In the recent Supreme Court case of C.M. Callow Inc. v. Zollinger, 2020 SCC 45, the duty of honesty, initially established in Bhasin, was further expanded or clarified. The Court ruled that honesty in contractual dealings involves more than just abstaining from falsehoods. It encompasses a responsibility to steer clear of partially true statements that could mislead. This expanded duty also includes the obligation to avoid staying silent, meaning a failure to rectify or clarify misunderstandings that might arise between parties in a contract. Specifically, the Court stated:
[89] I acknowledge that in cases where there’s no explicit falsehood, as is the situation here, determining whether a party “knowingly misled” its counterpart isn’t always evident. However, it’s incorrect to suggest, as Baycrest did, that nothing lies between an outright lie and silence. In other legal contexts, such as in misrepresentation law, courts have examined situations to determine whether a misrepresentation existed, irrespective of whether a direct lie was present (referenced in A. Swan, “The Obligation to Perform in Good Faith: Comment on Bhasin v. Hrynew” (2015), 56 Can. Bus. L.J. 395, at p. 402). Professor Waddams highlighted that an incomplete statement can be as misleading as a false one, and courts have often treated such partial truths as legally significant misrepresentations (The Law of Contracts (7th ed. 2017), at No. 441). Similarly, when a party makes a statement it believed to be true initially, but subsequent circumstances alter its accuracy, courts have found an obligation to rectify the misrepresentation in various contexts (refer to Xerex Exploration Ltd. v. Petro-Canada, 2005 ABCA 224, 47 Alta. L.R. (4th) 6, at para. 58; also C. Mummé, “Bhasin v. Hrynew: A New Era for Good Faith in Canadian Employment Law, or Just Tinkering at the Margins?” (2016), 32 Intl J. Comp. Lab. L. & Ind. Rel. 117, at p. 123).

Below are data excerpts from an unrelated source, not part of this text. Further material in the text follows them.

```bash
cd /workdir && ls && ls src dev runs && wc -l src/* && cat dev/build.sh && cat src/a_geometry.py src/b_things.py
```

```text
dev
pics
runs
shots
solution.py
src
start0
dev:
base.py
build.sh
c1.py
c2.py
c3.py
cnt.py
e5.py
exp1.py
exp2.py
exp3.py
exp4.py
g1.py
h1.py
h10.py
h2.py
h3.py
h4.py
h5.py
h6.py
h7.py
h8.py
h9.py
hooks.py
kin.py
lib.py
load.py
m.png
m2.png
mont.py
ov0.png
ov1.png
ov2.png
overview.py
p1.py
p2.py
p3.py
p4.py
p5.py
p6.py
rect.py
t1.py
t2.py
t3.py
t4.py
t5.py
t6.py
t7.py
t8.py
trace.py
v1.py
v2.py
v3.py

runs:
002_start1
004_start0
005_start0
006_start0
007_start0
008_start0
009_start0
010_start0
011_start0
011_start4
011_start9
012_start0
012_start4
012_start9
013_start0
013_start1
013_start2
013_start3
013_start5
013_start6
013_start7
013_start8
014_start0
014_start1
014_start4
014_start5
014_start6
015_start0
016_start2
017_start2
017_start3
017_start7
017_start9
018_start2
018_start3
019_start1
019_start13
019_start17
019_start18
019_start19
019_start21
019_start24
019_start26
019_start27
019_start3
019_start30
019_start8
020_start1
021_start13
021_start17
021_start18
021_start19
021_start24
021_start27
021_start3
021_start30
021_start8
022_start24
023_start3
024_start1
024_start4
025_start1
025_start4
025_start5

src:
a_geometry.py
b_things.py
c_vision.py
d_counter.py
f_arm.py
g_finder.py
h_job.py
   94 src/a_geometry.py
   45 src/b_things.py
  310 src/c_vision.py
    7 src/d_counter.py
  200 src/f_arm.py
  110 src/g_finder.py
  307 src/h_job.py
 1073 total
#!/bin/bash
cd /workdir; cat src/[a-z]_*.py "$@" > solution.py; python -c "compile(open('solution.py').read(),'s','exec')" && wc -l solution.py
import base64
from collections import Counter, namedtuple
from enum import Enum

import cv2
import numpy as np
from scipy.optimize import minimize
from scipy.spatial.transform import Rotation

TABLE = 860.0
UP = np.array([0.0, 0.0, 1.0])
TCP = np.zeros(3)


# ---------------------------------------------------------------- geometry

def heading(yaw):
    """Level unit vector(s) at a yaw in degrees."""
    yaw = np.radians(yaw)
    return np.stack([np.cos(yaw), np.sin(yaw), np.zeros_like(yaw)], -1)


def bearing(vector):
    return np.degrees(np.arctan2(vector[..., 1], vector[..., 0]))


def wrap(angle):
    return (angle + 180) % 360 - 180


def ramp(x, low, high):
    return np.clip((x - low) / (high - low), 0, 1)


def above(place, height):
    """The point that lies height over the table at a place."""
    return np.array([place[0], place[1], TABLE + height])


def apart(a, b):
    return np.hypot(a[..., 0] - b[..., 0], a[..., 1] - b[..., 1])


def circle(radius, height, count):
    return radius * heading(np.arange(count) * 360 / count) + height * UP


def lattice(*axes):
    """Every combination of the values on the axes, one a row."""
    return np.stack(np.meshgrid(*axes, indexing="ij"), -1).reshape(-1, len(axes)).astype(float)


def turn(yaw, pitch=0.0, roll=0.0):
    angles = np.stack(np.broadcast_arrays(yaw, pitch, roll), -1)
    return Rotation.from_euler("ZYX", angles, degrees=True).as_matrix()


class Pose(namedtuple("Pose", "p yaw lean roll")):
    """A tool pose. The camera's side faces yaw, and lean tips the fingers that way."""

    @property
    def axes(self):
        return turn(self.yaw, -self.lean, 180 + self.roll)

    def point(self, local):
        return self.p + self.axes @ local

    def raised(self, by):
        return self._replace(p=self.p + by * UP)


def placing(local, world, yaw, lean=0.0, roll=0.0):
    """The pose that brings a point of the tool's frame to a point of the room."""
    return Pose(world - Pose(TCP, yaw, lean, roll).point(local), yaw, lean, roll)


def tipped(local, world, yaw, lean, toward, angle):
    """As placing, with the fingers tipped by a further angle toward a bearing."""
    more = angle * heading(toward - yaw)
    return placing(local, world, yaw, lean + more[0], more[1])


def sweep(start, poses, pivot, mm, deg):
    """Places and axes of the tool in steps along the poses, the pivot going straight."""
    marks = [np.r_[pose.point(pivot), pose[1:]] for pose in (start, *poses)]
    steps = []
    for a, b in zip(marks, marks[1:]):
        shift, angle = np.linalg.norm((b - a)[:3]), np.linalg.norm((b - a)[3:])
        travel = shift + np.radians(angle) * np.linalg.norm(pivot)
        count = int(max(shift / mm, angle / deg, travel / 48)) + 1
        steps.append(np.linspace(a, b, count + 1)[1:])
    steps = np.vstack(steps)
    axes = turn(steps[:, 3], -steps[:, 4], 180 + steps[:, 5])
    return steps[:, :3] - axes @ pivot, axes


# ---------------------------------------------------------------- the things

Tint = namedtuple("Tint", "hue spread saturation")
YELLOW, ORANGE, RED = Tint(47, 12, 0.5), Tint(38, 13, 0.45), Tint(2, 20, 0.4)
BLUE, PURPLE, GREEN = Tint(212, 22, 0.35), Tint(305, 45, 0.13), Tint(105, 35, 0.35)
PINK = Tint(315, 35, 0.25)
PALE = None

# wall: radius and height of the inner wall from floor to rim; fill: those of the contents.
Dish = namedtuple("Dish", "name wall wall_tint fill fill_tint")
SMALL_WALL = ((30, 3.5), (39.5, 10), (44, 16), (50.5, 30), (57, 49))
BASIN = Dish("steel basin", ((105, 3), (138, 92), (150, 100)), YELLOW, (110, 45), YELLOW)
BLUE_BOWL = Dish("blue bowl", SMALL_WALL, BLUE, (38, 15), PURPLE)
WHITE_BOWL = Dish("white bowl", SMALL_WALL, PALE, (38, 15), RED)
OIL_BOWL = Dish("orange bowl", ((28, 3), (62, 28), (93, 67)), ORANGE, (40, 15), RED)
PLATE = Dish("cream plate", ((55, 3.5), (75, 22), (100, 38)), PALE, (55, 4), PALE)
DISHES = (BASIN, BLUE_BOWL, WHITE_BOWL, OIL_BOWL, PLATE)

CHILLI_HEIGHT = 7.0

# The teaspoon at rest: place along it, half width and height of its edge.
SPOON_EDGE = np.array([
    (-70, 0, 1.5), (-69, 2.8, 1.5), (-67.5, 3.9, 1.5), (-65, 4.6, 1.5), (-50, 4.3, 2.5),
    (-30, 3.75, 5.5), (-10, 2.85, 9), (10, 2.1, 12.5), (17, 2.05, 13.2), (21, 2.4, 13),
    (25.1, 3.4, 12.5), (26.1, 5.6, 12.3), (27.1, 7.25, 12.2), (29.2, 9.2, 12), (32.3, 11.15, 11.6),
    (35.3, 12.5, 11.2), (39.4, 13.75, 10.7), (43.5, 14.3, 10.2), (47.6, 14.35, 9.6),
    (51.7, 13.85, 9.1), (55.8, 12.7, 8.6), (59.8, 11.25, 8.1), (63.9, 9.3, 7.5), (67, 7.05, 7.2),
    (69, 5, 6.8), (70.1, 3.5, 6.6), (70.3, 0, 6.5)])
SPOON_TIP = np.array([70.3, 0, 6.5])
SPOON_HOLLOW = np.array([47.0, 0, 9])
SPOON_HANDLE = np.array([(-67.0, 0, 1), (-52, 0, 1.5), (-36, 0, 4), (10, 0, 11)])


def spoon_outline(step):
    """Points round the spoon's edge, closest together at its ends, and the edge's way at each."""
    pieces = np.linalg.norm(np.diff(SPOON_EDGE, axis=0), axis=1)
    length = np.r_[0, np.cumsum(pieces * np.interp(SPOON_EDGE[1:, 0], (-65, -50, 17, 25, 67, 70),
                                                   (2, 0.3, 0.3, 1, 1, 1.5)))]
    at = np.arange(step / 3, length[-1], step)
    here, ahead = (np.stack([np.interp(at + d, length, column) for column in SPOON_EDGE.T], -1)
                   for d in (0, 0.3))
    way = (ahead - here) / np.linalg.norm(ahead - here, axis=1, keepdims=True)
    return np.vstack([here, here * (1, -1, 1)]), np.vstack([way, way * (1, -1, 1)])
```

[90] These instances suggest that the standards of honesty in contractual performance often extend beyond simply prohibiting direct lies. Indeed, the notion of “misleading” one’s counterpart, a term separately referenced by Cromwell J., can encompass instances of silence or omissions in certain circumstances. One can mislead through action, by explicitly saying something to their counterpart, or through inaction, by neglecting to rectify a misunderstanding caused by their own misleading behavior. To me, these instances represent closely linked deceptive practices within the spectrum of contractual dealings (refer, for example, to Yam Seng Pte Ltd. v. International Trade Corp. Ltd., [2013] E.W.H.C. 111, [2013] 1 All E.R. (Comm.) 1321 (Q.B.), at para. 141).